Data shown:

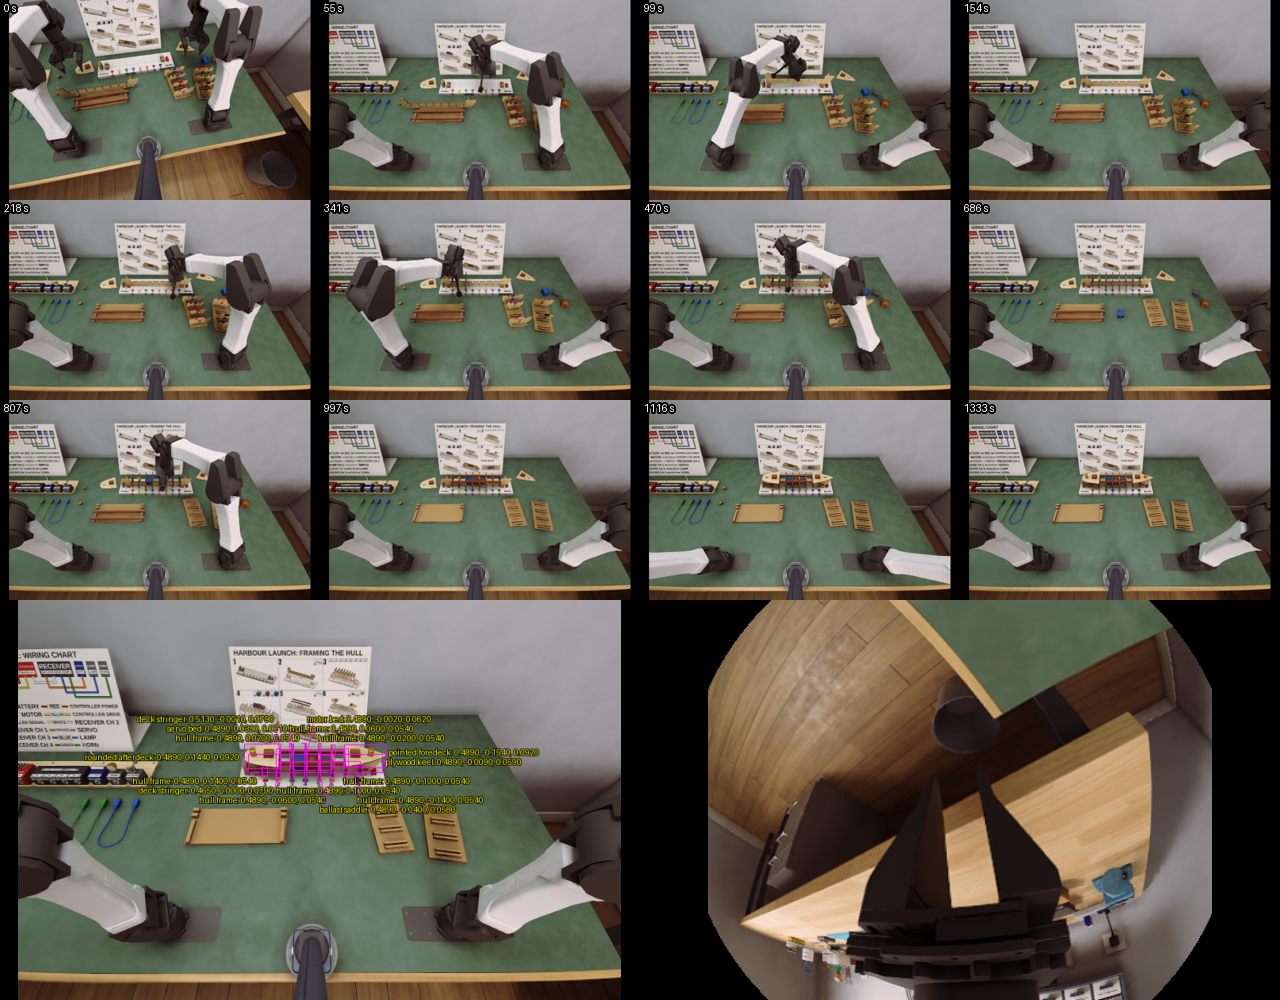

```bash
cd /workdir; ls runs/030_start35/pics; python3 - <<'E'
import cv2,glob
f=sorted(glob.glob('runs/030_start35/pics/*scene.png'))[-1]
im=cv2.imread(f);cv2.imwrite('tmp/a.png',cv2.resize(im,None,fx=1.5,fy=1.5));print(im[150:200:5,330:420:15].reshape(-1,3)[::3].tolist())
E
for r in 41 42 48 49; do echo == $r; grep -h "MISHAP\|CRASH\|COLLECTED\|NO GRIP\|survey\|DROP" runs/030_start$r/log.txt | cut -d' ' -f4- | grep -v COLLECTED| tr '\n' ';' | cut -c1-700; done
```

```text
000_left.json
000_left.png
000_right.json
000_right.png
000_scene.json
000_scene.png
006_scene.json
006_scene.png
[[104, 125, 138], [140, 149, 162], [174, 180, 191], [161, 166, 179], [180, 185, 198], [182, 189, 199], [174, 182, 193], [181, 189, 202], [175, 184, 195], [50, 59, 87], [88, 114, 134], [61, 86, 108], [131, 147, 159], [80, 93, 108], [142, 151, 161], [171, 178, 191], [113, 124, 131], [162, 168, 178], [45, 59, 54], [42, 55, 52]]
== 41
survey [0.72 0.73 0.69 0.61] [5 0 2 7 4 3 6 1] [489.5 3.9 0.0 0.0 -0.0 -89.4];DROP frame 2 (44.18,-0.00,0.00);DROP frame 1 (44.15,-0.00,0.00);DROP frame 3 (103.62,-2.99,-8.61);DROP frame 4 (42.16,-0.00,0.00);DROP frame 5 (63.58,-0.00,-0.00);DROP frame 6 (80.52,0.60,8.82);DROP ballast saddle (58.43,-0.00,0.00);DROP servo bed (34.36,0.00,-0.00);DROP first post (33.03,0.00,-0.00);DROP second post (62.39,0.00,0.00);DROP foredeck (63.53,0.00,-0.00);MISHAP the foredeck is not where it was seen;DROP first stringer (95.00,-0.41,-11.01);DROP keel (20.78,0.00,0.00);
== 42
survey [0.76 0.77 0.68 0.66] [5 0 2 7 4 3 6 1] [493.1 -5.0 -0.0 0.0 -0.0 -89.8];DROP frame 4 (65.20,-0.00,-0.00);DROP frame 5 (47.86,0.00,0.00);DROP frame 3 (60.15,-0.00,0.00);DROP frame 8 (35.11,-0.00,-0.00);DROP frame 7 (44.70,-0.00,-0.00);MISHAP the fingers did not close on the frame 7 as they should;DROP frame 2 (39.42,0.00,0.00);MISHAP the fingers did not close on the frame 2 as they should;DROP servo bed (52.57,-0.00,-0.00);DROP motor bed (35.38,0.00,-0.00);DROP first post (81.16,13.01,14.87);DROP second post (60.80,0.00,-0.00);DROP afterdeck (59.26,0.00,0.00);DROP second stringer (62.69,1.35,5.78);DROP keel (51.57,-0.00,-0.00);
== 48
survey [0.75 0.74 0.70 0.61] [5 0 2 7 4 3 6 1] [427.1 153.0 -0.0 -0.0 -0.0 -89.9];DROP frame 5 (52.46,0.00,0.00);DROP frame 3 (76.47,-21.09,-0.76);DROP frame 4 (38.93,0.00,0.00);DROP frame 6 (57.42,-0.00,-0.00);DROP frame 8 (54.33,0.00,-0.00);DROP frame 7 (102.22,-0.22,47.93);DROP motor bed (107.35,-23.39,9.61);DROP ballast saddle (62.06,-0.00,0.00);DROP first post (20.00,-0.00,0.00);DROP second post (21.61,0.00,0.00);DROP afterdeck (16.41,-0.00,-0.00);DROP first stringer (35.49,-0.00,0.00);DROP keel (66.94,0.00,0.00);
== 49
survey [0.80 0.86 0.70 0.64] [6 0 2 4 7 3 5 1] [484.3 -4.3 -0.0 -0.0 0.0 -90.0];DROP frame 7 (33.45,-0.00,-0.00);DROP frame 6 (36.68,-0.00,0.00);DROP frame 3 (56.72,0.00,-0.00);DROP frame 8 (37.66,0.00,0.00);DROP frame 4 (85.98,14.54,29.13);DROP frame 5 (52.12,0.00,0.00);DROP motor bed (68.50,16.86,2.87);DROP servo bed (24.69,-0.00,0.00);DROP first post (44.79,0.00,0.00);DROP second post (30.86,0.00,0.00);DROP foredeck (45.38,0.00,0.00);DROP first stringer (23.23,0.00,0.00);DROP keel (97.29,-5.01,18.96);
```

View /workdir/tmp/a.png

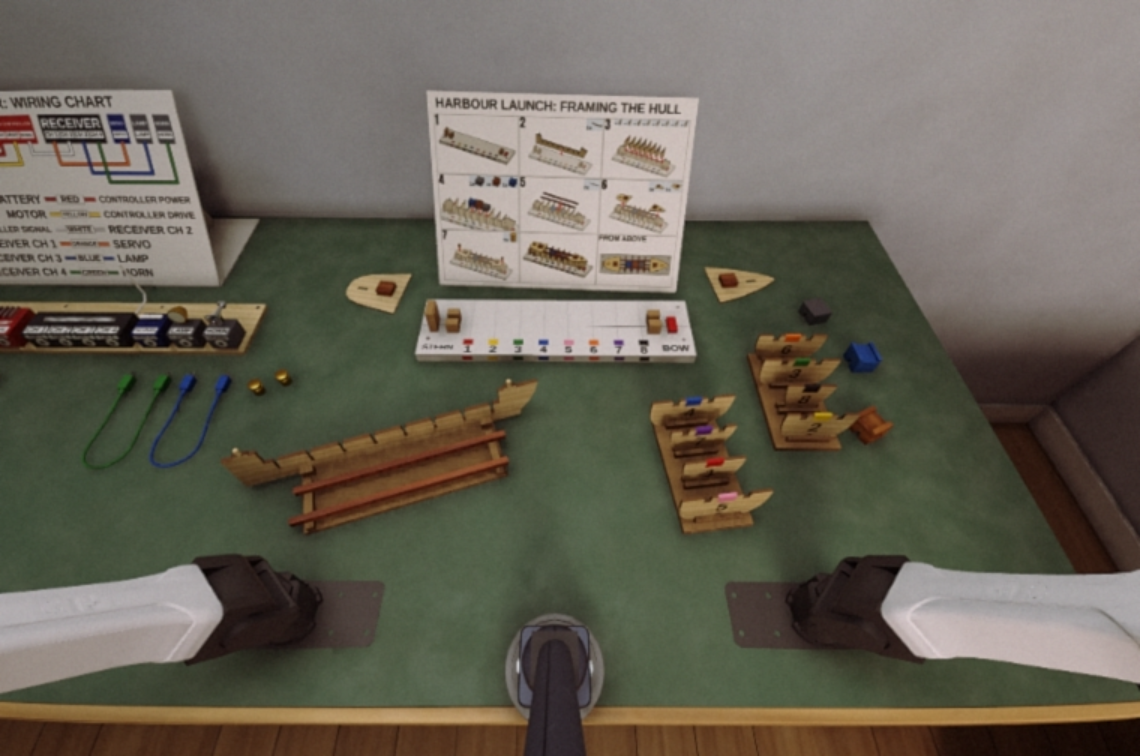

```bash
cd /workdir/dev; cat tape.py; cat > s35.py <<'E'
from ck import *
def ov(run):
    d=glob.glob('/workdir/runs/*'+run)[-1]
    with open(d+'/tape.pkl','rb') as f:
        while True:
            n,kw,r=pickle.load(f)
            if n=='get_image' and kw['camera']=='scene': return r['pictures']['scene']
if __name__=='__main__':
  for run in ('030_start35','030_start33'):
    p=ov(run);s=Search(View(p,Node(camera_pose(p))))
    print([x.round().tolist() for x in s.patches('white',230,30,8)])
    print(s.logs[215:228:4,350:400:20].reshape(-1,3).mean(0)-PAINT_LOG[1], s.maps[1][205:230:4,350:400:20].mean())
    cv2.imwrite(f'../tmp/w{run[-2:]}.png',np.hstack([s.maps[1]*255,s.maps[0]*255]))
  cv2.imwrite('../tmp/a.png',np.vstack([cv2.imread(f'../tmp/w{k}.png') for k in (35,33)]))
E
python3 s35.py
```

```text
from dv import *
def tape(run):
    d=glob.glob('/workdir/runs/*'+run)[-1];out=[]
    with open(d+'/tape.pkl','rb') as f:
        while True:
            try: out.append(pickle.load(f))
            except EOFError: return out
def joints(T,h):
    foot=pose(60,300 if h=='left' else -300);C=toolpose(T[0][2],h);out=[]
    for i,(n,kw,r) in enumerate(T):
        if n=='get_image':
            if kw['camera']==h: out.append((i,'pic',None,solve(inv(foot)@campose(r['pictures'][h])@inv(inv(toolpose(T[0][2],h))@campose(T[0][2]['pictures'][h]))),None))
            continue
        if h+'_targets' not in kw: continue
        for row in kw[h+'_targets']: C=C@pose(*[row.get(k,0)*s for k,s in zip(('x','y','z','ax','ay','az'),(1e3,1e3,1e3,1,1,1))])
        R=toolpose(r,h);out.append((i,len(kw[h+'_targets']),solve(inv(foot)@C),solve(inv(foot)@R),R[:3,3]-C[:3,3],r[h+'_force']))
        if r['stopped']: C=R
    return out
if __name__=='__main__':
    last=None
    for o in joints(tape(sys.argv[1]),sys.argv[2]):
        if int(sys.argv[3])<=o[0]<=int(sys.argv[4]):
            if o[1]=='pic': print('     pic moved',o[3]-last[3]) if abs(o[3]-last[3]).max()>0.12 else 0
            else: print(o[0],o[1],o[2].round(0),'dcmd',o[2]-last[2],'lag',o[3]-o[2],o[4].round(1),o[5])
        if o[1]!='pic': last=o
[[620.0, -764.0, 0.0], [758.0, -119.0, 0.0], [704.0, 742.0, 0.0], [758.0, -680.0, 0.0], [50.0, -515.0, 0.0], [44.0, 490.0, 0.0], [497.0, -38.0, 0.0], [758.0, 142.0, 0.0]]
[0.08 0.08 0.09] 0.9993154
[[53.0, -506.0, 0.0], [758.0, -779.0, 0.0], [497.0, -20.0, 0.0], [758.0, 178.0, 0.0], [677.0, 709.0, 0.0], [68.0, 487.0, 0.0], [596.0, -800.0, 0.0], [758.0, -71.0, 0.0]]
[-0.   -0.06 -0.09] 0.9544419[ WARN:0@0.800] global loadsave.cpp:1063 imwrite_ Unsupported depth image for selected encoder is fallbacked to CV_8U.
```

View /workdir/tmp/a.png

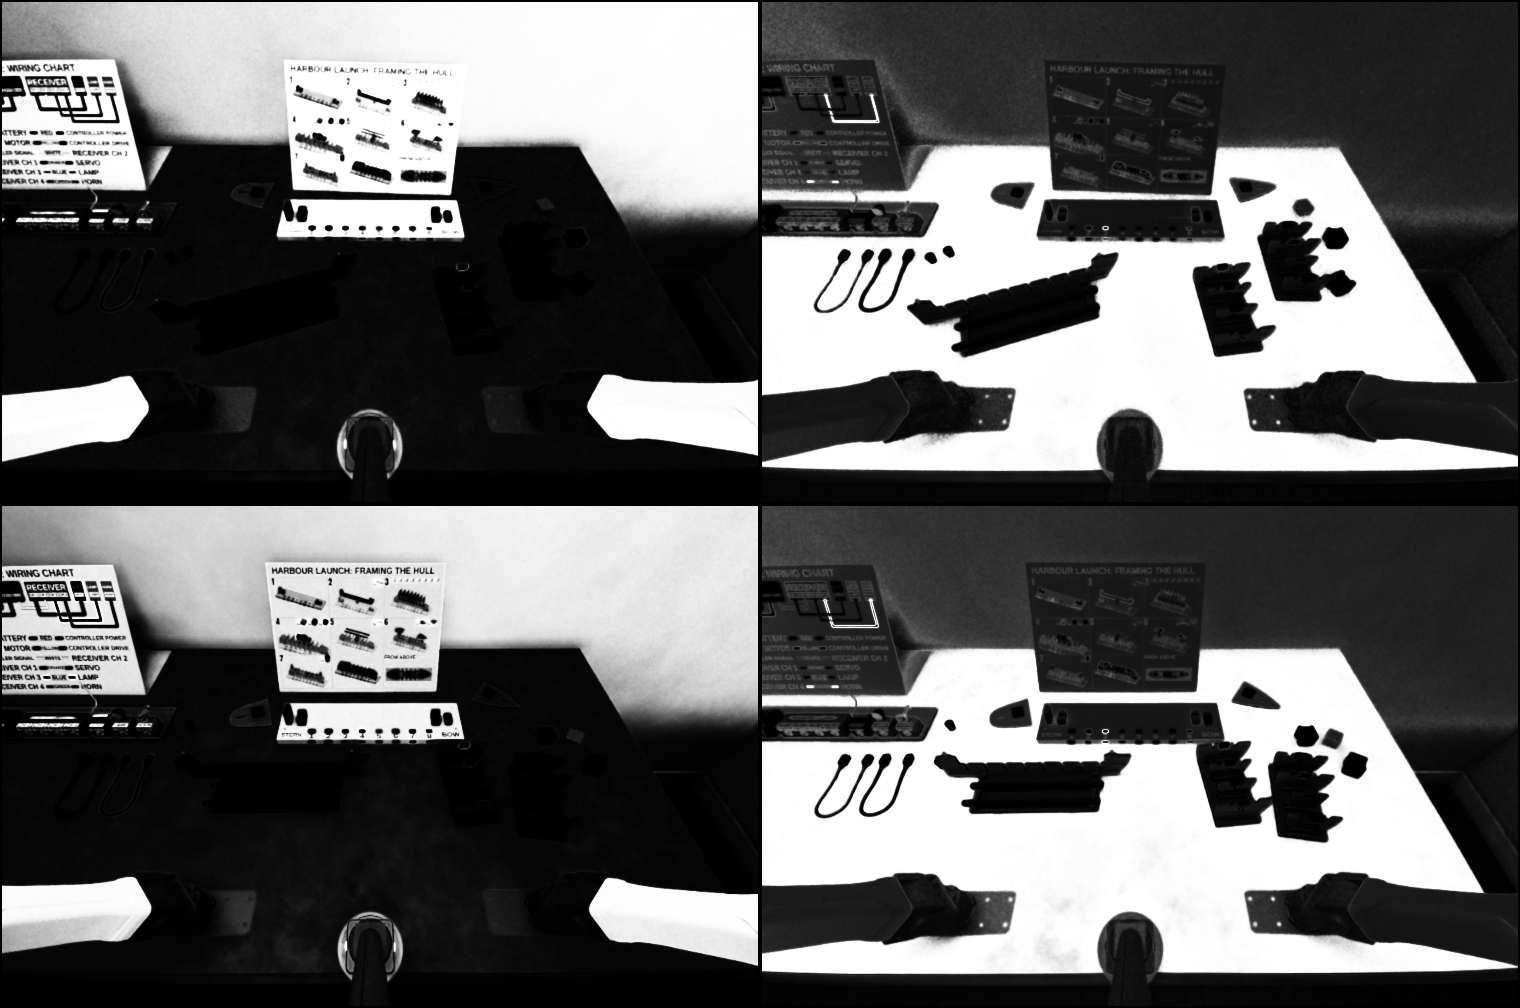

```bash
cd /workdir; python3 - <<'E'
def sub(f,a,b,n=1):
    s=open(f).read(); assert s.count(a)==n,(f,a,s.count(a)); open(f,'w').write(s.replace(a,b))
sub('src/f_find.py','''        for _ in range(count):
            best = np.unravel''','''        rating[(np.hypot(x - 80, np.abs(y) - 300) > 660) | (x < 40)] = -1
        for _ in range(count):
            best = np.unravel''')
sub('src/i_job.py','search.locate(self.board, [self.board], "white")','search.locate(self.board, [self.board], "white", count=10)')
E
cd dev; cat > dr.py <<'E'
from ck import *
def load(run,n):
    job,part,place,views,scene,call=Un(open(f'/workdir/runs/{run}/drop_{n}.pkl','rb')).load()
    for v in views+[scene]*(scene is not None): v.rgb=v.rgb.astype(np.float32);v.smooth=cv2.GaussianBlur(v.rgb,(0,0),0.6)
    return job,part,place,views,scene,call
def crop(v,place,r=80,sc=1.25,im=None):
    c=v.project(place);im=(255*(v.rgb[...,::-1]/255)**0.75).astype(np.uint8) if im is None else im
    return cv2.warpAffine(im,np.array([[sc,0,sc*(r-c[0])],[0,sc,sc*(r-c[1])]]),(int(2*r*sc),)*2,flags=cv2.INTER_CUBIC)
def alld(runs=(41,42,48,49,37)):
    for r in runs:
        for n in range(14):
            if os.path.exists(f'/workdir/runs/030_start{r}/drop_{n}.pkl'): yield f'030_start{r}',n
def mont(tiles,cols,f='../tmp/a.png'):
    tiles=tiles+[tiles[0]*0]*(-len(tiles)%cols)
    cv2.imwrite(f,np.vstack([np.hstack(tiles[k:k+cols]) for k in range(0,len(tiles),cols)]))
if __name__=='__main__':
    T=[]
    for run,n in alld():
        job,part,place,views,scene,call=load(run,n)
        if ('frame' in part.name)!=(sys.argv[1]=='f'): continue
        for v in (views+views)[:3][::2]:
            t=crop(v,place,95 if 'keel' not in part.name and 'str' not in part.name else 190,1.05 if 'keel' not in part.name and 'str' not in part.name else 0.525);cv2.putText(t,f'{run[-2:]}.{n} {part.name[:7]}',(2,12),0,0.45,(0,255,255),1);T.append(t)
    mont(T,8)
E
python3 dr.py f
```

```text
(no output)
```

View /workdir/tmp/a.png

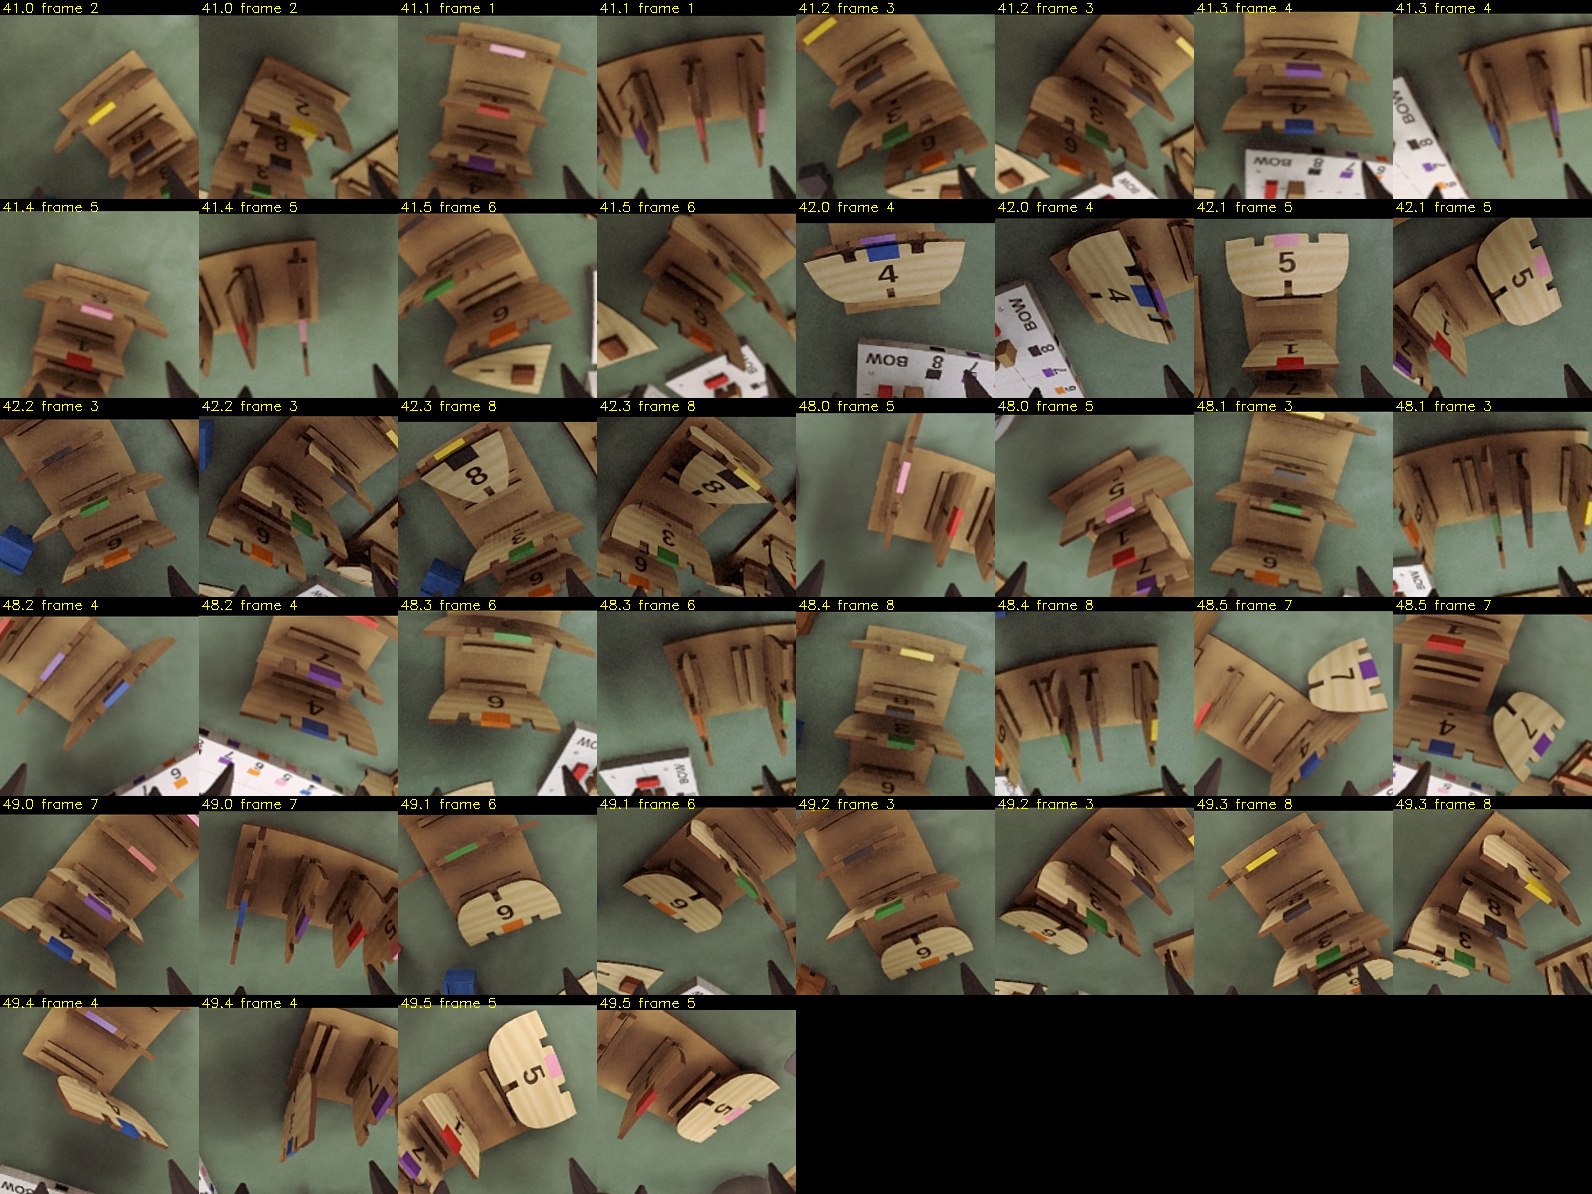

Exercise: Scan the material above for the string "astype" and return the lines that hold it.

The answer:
    for v in views+[scene]*(scene is not None): v.rgb=v.rgb.astype(np.float32);v.smooth=cv2.GaussianBlur(v.rgb,(0,0),0.6)
    c=v.project(place);im=(255*(v.rgb[...,::-1]/255)**0.75).astype(np.uint8) if im is None else im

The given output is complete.